On commence souvent par l’alimentaire. Simplement parce que c’est là qu’on « jette » le plus. Et aussi parce que les bénéfices vont souvent au-delà de la réduction des déchets.

Certains vont s’adapter plus facilement à l’achat en vrac, mais pour d’autres, ça implique un changement radical des habitudes alimentaires.

Et comme je le dis souvent, vaux mieux des petits changements qui restent que des gros qu’on abandonne par manque de temps.

Si votre menu ressemble des sandwichs de viandes froides pour dîner et de la pizza congelée pour souper, le vrac n’est peut-être pas la première étape pour vous.

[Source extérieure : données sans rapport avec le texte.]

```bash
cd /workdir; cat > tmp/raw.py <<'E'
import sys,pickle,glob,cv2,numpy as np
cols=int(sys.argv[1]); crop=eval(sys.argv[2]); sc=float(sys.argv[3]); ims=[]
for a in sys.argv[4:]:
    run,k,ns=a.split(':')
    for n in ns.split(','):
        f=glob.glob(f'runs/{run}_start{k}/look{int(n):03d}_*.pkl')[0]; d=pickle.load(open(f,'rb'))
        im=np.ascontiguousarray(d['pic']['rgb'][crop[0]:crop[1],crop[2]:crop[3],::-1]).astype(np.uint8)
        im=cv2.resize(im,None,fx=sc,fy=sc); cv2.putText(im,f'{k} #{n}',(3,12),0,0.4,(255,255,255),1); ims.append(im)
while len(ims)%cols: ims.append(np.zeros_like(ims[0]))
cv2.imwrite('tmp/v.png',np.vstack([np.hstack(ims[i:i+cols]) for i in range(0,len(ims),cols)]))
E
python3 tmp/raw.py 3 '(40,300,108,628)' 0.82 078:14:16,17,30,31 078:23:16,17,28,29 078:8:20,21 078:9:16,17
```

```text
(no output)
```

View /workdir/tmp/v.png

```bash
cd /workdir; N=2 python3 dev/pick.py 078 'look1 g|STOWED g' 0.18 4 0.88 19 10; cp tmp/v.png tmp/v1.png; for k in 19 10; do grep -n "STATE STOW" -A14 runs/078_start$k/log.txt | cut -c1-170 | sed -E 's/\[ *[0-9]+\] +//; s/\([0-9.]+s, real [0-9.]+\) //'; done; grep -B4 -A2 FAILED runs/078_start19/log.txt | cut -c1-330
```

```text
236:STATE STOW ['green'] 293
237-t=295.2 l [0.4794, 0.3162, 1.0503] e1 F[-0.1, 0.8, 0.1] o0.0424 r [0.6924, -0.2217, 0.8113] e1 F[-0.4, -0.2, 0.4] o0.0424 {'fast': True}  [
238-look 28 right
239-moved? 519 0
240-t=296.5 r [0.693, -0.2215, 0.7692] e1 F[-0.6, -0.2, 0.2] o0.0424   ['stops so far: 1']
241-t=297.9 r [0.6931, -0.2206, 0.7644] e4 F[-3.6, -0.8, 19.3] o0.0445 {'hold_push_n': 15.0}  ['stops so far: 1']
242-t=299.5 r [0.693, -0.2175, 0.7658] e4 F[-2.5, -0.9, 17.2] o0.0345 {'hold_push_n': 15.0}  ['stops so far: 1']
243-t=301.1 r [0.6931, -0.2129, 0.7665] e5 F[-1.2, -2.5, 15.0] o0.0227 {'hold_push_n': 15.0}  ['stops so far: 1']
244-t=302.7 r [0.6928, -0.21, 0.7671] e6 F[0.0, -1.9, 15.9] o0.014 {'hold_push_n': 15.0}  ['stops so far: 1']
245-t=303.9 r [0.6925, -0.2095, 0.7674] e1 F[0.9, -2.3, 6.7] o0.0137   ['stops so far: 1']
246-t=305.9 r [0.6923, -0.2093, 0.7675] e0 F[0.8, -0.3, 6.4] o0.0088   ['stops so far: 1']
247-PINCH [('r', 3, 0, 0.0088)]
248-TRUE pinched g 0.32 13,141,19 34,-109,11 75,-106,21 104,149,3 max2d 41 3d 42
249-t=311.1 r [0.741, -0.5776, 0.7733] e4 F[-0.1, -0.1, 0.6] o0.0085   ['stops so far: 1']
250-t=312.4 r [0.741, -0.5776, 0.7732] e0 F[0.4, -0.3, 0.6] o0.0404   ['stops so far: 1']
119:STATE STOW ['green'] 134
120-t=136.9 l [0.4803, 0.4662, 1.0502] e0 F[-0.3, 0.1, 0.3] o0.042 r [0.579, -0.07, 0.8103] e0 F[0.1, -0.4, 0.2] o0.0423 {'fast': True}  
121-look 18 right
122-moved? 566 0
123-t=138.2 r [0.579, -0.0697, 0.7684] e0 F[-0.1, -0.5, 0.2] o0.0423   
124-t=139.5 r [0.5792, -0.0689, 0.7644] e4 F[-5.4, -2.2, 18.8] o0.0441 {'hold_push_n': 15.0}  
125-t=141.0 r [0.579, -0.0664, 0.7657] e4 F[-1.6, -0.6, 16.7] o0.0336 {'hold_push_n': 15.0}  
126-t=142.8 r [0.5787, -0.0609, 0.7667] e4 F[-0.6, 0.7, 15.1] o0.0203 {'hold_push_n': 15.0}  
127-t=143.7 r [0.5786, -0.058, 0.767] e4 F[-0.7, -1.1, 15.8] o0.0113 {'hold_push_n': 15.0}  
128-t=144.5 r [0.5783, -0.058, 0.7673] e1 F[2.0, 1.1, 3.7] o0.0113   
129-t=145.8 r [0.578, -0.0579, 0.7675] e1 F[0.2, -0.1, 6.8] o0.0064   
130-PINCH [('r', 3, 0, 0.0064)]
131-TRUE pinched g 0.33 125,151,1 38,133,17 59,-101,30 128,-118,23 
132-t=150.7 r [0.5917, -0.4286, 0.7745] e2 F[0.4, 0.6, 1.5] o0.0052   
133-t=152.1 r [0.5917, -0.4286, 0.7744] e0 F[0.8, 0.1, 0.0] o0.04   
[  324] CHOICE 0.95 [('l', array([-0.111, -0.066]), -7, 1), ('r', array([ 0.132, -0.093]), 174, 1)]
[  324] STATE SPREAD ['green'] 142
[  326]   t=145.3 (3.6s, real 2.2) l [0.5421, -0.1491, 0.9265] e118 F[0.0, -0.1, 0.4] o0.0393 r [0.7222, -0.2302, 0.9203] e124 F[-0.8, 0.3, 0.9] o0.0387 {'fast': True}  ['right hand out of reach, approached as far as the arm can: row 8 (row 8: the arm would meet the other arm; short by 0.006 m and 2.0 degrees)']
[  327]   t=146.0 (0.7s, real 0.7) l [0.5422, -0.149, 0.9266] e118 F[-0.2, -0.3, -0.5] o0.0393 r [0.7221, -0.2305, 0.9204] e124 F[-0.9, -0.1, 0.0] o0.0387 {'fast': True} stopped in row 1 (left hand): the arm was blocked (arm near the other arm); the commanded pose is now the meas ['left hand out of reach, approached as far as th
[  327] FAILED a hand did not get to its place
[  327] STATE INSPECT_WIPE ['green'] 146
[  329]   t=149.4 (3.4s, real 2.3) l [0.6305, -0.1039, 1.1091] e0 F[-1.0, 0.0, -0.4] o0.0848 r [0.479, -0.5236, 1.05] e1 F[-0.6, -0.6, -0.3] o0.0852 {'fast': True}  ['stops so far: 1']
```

Alors, voici mes trucs pour commencer à commencer le zéro déchet 😉

 

Augmenter la portion de légumes dans vos repas.

C’est l’automne, le prix des légumes est raisonnable, le chemin parcouru par ceux-ci est minime et ils sont souvent offerts en vrac dans les grandes surfaces. Remplissez la moitié de votre assiette de salade ou de légumes vapeur avant de vous servir du reste. Vous n’être pas fan de légumes? Essayez-les cuits au four! Cuisinez des « légumes au riz » au lieu de l’inverse et pourquoi ne pas changer votre spaghetti pour des zoodles?

 

Diminuez la portion de viande de vos repas.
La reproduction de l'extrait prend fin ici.